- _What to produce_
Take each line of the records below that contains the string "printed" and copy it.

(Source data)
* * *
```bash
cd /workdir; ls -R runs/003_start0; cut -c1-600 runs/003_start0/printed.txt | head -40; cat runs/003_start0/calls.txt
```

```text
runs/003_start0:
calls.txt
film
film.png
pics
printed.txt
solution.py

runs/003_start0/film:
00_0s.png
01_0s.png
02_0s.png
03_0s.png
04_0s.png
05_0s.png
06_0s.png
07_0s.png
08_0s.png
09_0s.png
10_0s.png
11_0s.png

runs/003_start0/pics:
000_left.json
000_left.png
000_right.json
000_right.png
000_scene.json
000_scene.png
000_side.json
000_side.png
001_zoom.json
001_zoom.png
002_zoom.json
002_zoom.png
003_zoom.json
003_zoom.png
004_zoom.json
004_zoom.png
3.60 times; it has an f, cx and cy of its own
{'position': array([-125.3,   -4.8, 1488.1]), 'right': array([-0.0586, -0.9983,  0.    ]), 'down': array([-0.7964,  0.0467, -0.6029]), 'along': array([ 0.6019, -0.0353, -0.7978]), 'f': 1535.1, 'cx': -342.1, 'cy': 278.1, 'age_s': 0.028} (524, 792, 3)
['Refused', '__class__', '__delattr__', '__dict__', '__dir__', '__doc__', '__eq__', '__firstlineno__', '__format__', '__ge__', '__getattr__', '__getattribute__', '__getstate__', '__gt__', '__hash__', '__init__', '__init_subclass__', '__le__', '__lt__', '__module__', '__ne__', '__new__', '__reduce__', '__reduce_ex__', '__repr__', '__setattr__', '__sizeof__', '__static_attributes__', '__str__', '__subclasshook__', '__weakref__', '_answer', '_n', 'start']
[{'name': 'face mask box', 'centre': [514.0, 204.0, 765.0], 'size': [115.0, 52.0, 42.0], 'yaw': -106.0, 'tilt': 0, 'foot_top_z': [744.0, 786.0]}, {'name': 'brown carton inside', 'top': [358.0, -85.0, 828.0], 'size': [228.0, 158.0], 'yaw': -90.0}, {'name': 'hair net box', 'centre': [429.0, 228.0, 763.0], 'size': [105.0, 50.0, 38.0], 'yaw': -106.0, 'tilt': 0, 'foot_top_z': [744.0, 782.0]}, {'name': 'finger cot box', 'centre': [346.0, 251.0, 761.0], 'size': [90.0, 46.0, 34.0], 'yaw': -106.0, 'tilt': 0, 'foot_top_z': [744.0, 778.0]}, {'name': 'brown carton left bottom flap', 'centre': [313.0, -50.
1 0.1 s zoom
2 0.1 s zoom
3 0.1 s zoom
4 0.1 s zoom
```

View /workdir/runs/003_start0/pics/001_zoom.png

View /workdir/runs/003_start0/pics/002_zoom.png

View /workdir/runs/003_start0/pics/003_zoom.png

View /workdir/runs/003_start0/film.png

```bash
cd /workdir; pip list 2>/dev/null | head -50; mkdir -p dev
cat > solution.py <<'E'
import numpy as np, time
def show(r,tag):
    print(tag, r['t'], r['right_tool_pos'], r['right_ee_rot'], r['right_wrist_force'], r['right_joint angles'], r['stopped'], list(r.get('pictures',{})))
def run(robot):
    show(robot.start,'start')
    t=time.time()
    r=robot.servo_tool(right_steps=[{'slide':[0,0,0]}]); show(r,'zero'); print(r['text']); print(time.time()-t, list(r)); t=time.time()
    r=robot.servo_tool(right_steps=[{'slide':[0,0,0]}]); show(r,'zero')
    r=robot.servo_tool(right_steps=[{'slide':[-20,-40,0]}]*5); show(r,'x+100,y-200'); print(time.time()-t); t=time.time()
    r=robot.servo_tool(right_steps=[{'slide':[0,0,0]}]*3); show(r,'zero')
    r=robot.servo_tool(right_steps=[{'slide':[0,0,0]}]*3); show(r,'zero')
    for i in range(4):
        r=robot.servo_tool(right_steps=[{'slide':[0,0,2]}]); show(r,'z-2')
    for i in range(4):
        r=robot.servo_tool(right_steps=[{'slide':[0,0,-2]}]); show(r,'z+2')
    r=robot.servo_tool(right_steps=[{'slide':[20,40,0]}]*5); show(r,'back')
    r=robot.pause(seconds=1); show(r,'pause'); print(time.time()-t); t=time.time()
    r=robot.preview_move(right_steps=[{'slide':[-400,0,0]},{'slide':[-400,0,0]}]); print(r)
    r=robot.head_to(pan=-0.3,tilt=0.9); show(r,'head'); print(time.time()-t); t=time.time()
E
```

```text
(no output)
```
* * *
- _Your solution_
cd /workdir; ls -R runs/003_start0; cut -c1-600 runs/003_start0/printed.txt | head -40; cat runs/003_start0/calls.txt
printed.txt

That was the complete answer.